Qui paiera le prix futur de vos problèmes physiques, cardiaques voire mentaux dus à un profond mal être intérieur, à des problèmes de diabètes et toute un foule de maladies liées à la dégénérescence cellulaire par exemple.

En vrai, avoir une hygiène de vie revient moins cher sur le long terme mais aussi et surtout à court terme : mieux manger et mieux entretenir votre corps vous dispense du gaspiller votre argent en achetant toute sorte de compléments alimentaires et formules cosmétiques miracles (perdez 2 kgs en dormant, etc…)

Allez nager ne coute rien, courir non plus. Manger une pomme et un avocat reviennent moins cher qu’un Snickers, nan ? A court comme à long terme



-          Je n’ai pas envi de souffrir, je veux profiter.

Hédonistes vs ascètes : Un combat qui n’existe pas.
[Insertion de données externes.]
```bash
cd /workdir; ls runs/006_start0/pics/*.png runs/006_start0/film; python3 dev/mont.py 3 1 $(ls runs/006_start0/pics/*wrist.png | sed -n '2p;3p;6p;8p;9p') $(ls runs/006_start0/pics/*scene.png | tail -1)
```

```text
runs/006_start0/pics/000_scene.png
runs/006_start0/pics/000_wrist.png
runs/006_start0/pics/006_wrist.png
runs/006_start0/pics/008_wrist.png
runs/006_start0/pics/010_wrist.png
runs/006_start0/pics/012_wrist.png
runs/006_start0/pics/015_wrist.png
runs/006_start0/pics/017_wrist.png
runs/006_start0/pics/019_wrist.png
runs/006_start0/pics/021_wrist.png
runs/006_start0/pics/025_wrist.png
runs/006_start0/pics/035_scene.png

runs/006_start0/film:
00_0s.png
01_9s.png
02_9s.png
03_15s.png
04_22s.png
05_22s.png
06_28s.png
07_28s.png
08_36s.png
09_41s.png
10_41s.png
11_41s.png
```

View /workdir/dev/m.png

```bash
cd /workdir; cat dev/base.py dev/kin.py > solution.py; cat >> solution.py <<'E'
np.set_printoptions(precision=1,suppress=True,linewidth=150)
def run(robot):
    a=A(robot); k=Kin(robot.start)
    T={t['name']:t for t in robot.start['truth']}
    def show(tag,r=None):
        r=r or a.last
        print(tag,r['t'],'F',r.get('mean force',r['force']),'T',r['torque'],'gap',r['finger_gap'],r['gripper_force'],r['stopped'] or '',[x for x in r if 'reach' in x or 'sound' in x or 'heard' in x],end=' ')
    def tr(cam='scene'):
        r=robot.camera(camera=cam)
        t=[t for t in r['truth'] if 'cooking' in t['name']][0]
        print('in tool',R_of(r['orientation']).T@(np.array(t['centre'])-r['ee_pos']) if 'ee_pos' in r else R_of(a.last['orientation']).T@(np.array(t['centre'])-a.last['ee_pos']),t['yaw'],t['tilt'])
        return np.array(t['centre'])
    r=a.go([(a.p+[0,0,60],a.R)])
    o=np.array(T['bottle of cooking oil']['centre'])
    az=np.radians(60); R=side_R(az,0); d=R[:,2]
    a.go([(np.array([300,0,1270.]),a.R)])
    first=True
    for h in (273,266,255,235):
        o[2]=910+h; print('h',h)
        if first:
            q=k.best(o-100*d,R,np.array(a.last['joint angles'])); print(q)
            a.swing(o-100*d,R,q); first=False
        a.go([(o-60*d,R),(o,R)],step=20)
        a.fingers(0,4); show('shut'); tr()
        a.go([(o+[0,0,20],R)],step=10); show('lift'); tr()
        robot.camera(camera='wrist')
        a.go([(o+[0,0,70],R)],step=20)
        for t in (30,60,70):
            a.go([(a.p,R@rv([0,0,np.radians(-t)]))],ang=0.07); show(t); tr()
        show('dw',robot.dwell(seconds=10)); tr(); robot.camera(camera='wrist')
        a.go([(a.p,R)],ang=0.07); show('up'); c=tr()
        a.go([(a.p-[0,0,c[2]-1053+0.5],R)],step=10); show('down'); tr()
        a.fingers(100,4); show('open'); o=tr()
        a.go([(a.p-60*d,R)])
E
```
C’est l’argument préféré des auto- déclarés « hédonistes » ! Stigmatiser l’individu qui « en apparence » fait attention à ce qu’il ingurgite, fait du sport, etc..

A chaque fois les donneurs de leçons, que nous sommes tous, tentent de renvoyer à la personne une image d’extrémiste et jusqu’au-boutiste, d’un ascète qui ne sait pas profiter des « plaisirs de la vie » . Pourtant la seule chose d’extrême ici est son savoir mais ce uniquement relativement à la vacuité de ceux qui le juge. La frustration et le sentiment d’impuissance, qui jaillit face à ces individus qui prennent leur vie en main, peuvent expliquer la véhémence  observée dans le type de réactions décrites ici.

En réalité cet « ascète » maitrise son existence et s’est construit des bases solides pour s’épanouir et achever des besoins qu’il juge supérieurs.

VIVRE POUR MANGER OU MANGER POUR VIVRE, il est temps de choisir

Et peut-on vraiment parler de sacrifice culinaire quand il s’agit de switcher le kebab pour une darne de saumon marinée à l’aneth et compotée de fenouil ? Raffinement et savoir-faire sont des termes qui semblent mieux convenir…

Enfin, l’aspect « social » revient souvent et les grandes enseignes fast–food jouent énormément là-dessus. Il est bien sur plus convivial de manger un hamburger avec 5 amis que de cuisiner tout seul chez soi. Qui peut le nier ? Mais de même, il est plus convivial de faire la cuisine pour 5 amis chez soi que de manger un hamburger tout seul. N’attendez pas que la société change pour changer. Initiez le mouvement.



Chacun,  en son for intérieur, sait qu’une vie réussie n’est pas une somme de plaisir.

Définir le bonheur est très compliqué mais il dérive plus d’activités constructrices, créatives que purement consuméristes.

Croyez-moi, bientôt vous prendrez plus de plaisir à savourer une pomme après une séance de natation que des pop corns au cinéma.